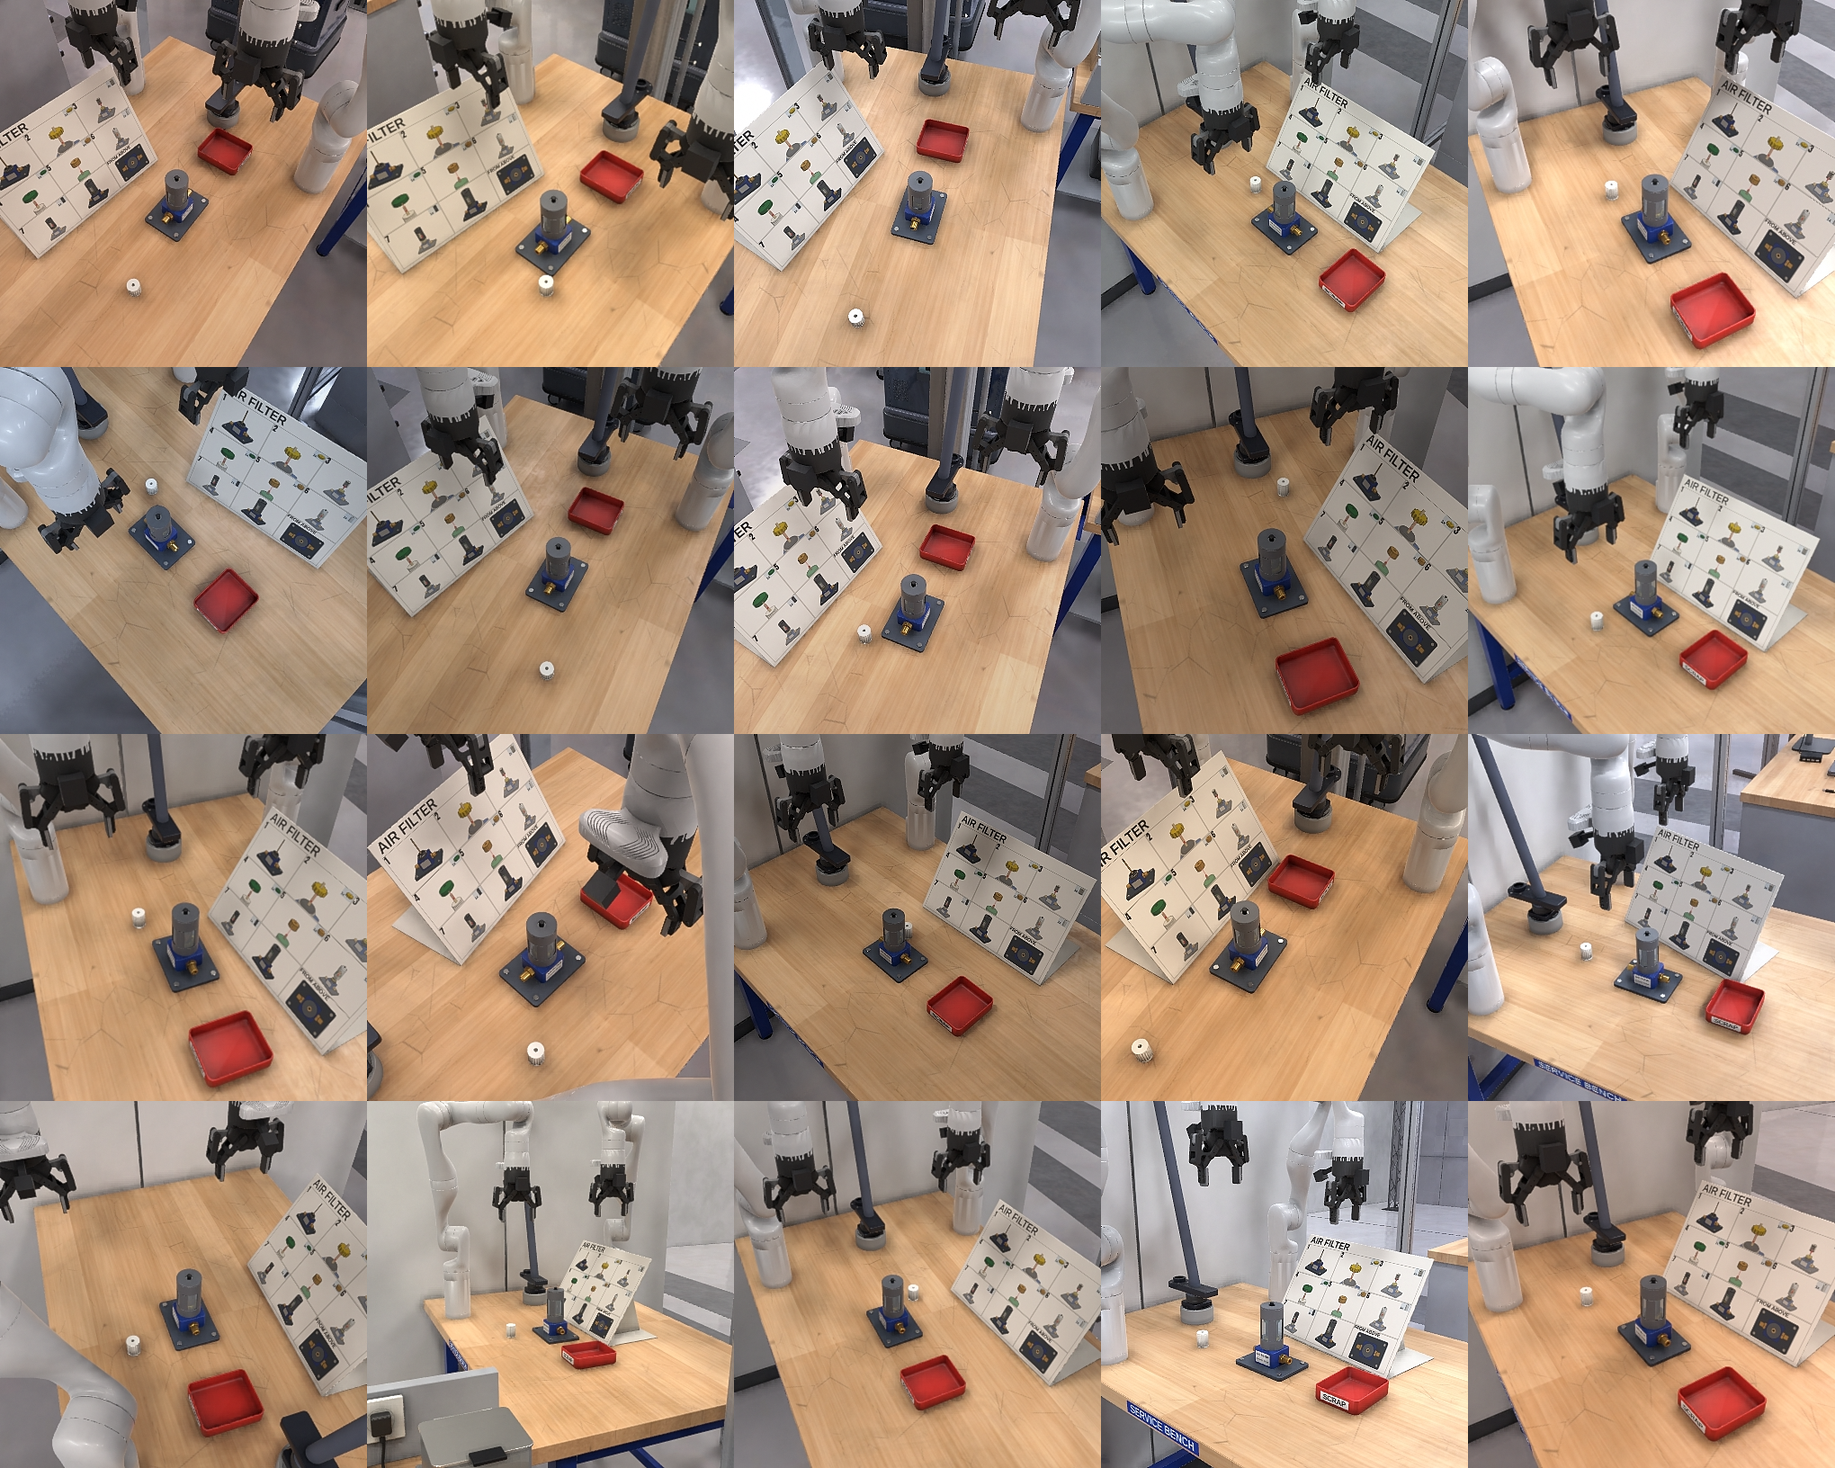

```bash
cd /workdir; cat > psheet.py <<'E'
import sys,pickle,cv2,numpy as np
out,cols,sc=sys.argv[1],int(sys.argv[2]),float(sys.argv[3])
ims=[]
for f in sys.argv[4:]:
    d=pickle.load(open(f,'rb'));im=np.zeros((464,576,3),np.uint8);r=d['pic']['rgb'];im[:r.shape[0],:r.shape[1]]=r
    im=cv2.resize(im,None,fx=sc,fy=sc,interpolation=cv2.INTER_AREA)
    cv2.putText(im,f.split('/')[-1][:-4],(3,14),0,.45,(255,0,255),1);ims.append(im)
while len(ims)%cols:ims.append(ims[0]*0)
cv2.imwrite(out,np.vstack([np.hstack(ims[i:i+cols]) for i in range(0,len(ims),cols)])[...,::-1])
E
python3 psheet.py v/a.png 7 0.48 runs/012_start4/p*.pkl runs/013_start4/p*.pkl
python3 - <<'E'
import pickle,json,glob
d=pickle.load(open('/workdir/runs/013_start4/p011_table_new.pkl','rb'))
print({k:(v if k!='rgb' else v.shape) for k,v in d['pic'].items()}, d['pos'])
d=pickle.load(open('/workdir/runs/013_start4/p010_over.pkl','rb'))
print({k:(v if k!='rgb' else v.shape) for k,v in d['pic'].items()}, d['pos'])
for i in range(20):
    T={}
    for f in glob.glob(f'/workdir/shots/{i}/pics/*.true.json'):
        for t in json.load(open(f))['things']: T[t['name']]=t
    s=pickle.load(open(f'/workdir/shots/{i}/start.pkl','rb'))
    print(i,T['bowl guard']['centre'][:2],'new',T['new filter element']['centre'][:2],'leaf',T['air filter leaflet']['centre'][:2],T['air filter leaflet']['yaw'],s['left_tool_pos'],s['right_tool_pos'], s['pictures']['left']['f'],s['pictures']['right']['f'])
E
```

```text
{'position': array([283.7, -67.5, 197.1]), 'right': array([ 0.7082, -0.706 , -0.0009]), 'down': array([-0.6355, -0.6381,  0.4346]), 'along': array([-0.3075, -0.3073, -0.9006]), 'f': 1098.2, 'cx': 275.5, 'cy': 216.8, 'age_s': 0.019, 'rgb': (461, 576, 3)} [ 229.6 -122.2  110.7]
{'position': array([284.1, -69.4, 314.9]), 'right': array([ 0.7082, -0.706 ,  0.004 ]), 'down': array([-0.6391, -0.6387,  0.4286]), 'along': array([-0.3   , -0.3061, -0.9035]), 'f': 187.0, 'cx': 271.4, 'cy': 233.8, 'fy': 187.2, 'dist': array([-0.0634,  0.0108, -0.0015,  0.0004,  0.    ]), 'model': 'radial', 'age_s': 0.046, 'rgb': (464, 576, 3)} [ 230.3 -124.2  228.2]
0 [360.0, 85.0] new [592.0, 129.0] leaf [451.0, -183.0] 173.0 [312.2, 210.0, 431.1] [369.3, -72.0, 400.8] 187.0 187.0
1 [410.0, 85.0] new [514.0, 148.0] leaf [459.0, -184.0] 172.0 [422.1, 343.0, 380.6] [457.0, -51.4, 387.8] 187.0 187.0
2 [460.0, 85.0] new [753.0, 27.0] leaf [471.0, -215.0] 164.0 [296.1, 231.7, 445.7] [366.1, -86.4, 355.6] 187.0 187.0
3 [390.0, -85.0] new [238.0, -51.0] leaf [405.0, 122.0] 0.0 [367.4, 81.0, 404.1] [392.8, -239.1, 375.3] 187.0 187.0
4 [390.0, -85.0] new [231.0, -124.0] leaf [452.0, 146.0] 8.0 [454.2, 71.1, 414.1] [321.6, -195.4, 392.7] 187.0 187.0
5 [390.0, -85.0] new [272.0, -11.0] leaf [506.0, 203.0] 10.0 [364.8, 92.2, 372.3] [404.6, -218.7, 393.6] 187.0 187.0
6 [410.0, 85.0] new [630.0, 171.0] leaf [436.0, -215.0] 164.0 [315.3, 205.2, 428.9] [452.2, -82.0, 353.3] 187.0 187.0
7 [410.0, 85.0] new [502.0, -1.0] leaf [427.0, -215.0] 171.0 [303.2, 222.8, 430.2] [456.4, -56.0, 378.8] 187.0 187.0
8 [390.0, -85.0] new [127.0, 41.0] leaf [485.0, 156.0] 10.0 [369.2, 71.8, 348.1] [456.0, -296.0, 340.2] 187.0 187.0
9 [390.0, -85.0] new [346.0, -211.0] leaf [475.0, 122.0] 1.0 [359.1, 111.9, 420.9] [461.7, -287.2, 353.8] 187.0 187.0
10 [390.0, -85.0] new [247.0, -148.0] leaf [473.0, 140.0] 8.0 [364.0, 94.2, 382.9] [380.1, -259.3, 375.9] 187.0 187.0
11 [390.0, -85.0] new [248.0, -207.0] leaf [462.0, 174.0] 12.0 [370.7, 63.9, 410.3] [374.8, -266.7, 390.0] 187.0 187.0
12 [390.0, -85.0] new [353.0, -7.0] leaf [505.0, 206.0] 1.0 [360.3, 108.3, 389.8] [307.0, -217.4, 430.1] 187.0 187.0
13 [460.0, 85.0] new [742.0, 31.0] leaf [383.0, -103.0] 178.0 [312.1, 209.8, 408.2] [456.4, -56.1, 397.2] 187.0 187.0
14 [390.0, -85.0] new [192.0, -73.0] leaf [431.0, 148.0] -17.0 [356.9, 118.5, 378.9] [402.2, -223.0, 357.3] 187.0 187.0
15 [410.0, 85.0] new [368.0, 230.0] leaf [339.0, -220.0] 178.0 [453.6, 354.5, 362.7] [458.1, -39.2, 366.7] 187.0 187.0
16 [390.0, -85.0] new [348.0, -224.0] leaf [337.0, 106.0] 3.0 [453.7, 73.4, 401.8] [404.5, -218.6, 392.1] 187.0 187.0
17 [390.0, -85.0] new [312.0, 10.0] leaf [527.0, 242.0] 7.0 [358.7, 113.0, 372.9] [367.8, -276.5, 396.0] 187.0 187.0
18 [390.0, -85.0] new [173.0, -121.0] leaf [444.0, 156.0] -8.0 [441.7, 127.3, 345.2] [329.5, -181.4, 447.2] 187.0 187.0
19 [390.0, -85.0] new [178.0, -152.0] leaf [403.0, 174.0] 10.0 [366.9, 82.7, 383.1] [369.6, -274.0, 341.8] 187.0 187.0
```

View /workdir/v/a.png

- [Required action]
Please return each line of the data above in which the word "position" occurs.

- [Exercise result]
{'position': array([283.7, -67.5, 197.1]), 'right': array([ 0.7082, -0.706 , -0.0009]), 'down': array([-0.6355, -0.6381,  0.4346]), 'along': array([-0.3075, -0.3073, -0.9006]), 'f': 1098.2, 'cx': 275.5, 'cy': 216.8, 'age_s': 0.019, 'rgb': (461, 576, 3)} [ 229.6 -122.2  110.7]
{'position': array([284.1, -69.4, 314.9]), 'right': array([ 0.7082, -0.706 ,  0.004 ]), 'down': array([-0.6391, -0.6387,  0.4286]), 'along': array([-0.3   , -0.3061, -0.9035]), 'f': 187.0, 'cx': 271.4, 'cy': 233.8, 'fy': 187.2, 'dist': array([-0.0634,  0.0108, -0.0015,  0.0004,  0.    ]), 'model': 'radial', 'age_s': 0.046, 'rgb': (464, 576, 3)} [ 230.3 -124.2  228.2]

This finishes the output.